The Congress' 1982 Act revision is far more limited than the earlier proposals. In addition, the Congress believed that it was necessary to exclude two detailed categories of situations from even the very narrow rule of new section 304(b)(3)(A). In the Deficit Reduction Act of 1984 (paragraphs (2), (3)(A), (3)(B), and (4) of section 712(1), Pub. L. 98-369, 98 Stat. 494, 953), the Congress further fine-tuned the carefully limited 1982 Act modifications of the traffic-cop rules.

The Congress has the constitutional responsibility and institutional capability to bring to bear conflicting views of proper tax policy, as well as conflicting views of pragmatic politics and practical administrability. We have neither the constitutional responsibility nor the institutional capability.

We must fill in gaps in the statute or resolve conflicts between provisions when the statute does not provide the answer, if it is necessary to do so in order to resolve the case before us. We should not revise the statute, when the statute does provide the answer, merely because we believe we could have done a better job.

In its unanimous opinion in Crooks v. Harrelson, 282 U.S. 55, 60 (1930), the Supreme Court gave us the following advice as to tax statues:

[92 T.C. 65]

Courts have sometimes exercised a high degree of ingenuity in the effort to find justification for wrenching from the words of a statute a meaning which literally they did not bear in order to escape consequences thought to be absurd or to entail great hardship. But an application of the principle so nearly approaches the boundary between the exercise of the judicial power and that of the legislative power as to call rather for great caution and circumspection in order to avoid usurpation of the latter. Monson v. Chester, 22 Pick. 385, 387. It is not enough merely that hard and objectionable or absurd consequences, which probably were not within the contemplation of the framers, are produced by an act of legislation. Laws enacted with good intention, when put to the test, frequently, and to the surprise of the law maker himself, turn out to be mischievous, absurd, or otherwise objectionable. But in such case the remedy lies with the law making authority, and not with the courts. See In re Alma Spinning Company, L.R. 16 Ch. Div. 681, 686; King v. Commissioners, 5 A. & E. 804, 816; Abley v. Dale, L.J. (1851) N.S. Pt. 2, Vol. 20, 233, 235. And see generally Chung Fook v. White, 264 U.S. 443, 445; Commr. of Immigration v. Gottlieb, 265 U.S. 310, 313.

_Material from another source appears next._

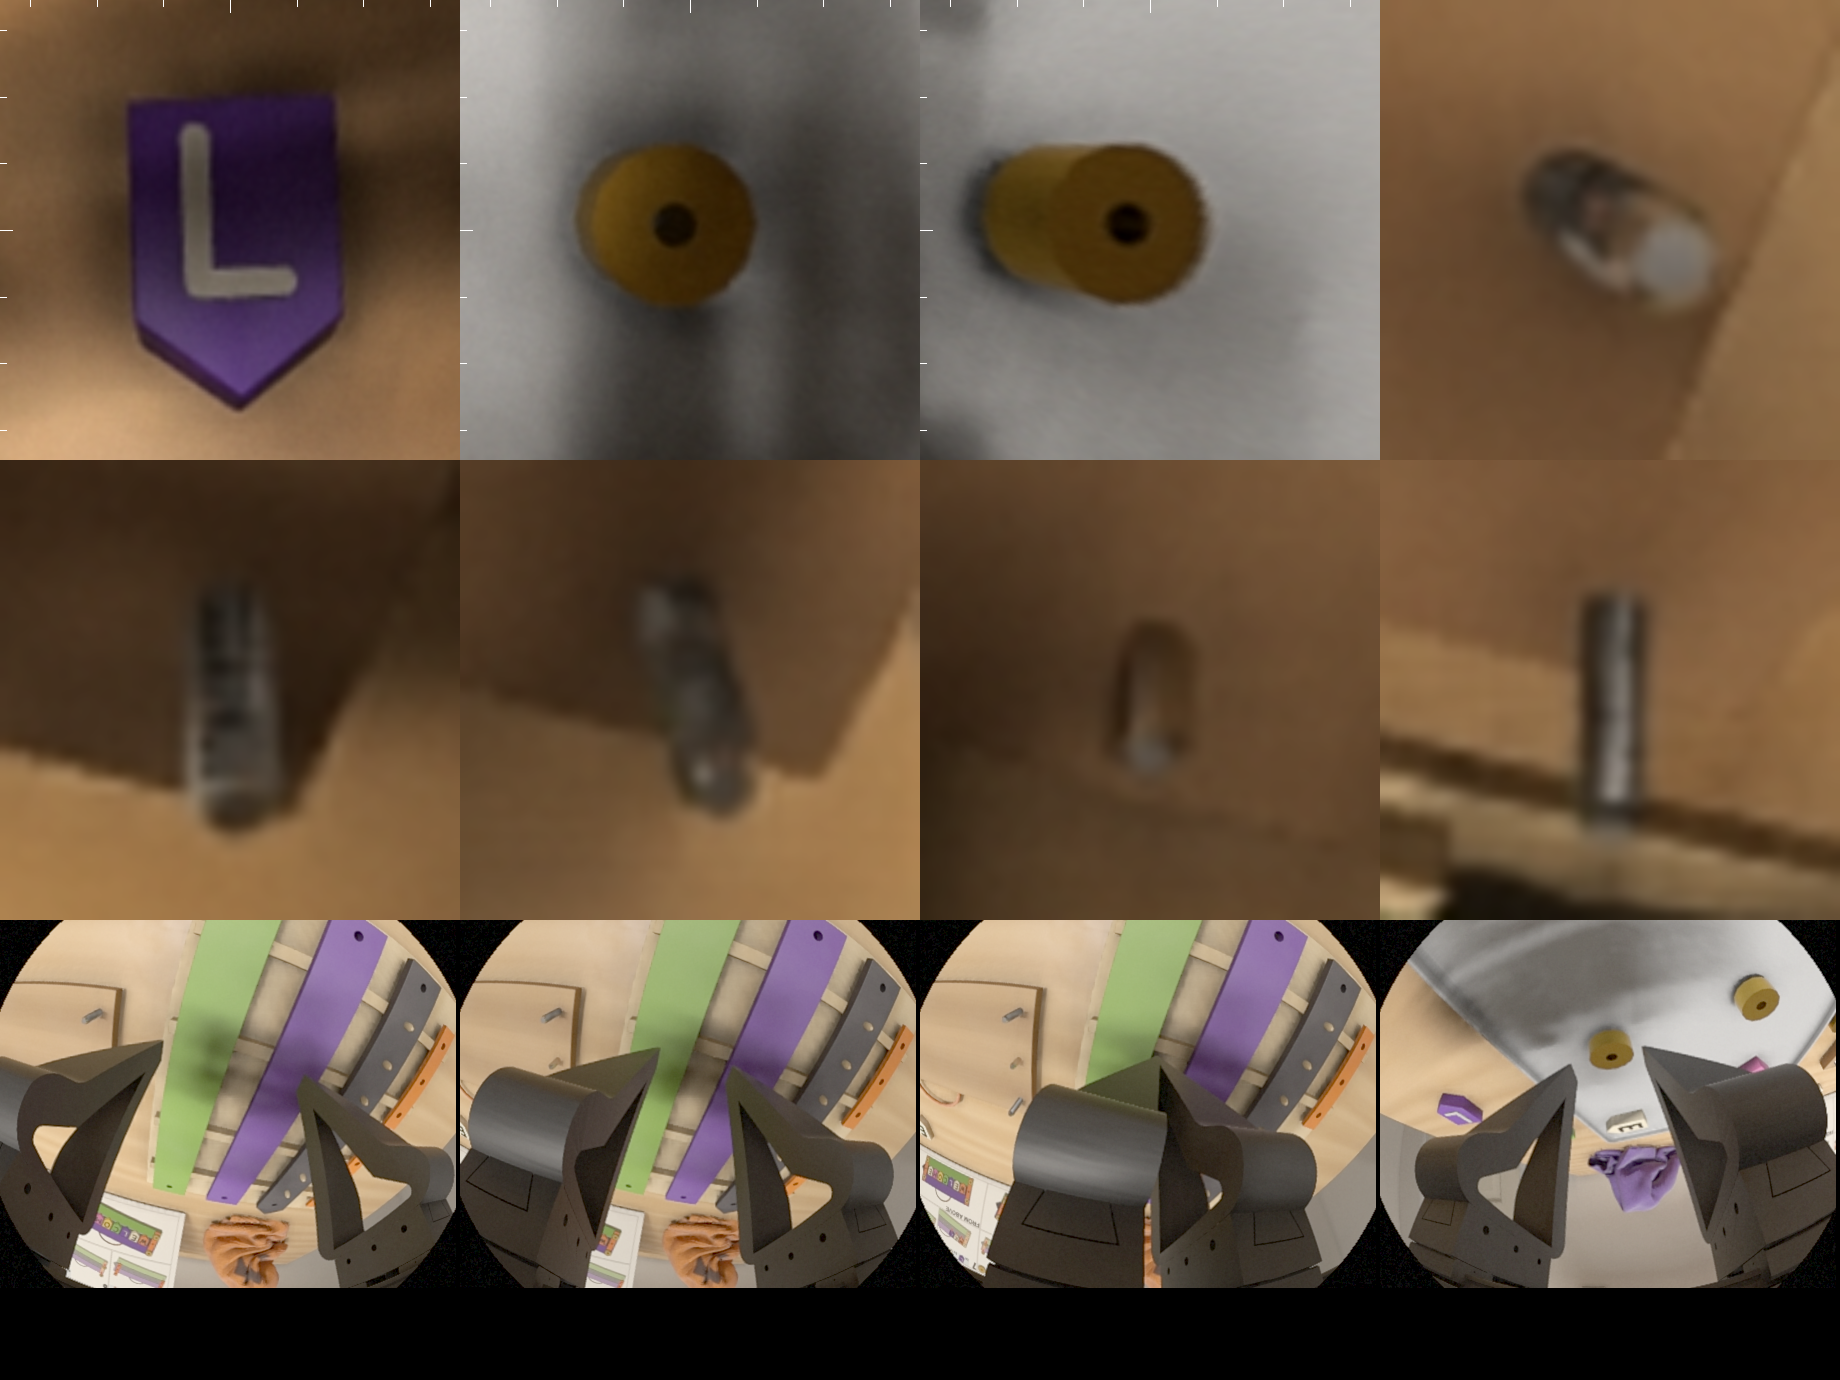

More recently, the Supreme Court's almost-unanimous opinion in Badaracco v. Commissioner, 464 U.S. at 398, told us the following about tax statutes:

The cases before us, however, concern the construction of existing statutes. The relevant question is not whether, as an abstract matter, the rule advocated by petitioners accords with good policy. The question we must consider is whether the policy petitioners favor is that which Congress effectuated by its enactment of section 6501. Courts are not authorized to rewrite a statute because they might deem its effects susceptible of improvement. See TVA v. Hill, 437 U.S. 153, 194-195 (1978). * * *

In both Harrelson and Badaracco, the Supreme Court rejected taxpayers' pleas for ‘interpretations‘ that would straighten out perceived ‘rucks‘ in the texture of the statute. In the instant case, we reject respondent's call for such judicial repairs. The Congress has straightened out the ruck; as the 1982 Act's text shows, it did so with evident awareness of problems that had not been presented to this Court and it did so prospectively only.

Accordingly, because petitioners' exchange of stock in Builders for stock and securities in Construction is governed by section 351, we hold that petitioners correctly reported no gain or loss on the exchange on their respective 1981 Federal income tax returns.

[92 T.C. 66]

To reflect the foregoing,

Decision will be entered for petitioners.

Reviewed by the Court.

NIMS, PARKER, WHITAKER, KORNER, SHIELDS, HAMBLEN, COHEN, SWIFT, WILLIAMS, WELLS, WHALEN, and COLVIN, JJ., agree with the majority opinion.

PARR, J., concurring:

While I believe that the separate opinion of Judge Tannenwald in Haserot II and the dissenting opinion in this case are better reasoned and would reach a more appropriate result, I nevertheless concur in the result reached by the majority. If we were writing on a clean slate, I would have supported the opposite result. Petitioners, however, were entitled to rely on Haserot I which we published and the Court of Appeals for the Sixth Circuit affirmed over 24 years ago. Additionally, Congress has generally resolved this issue in section 226(a)(1) of the Tax Equity and Fiscal Responsibility Act of 1982, Pub. L. 97-248.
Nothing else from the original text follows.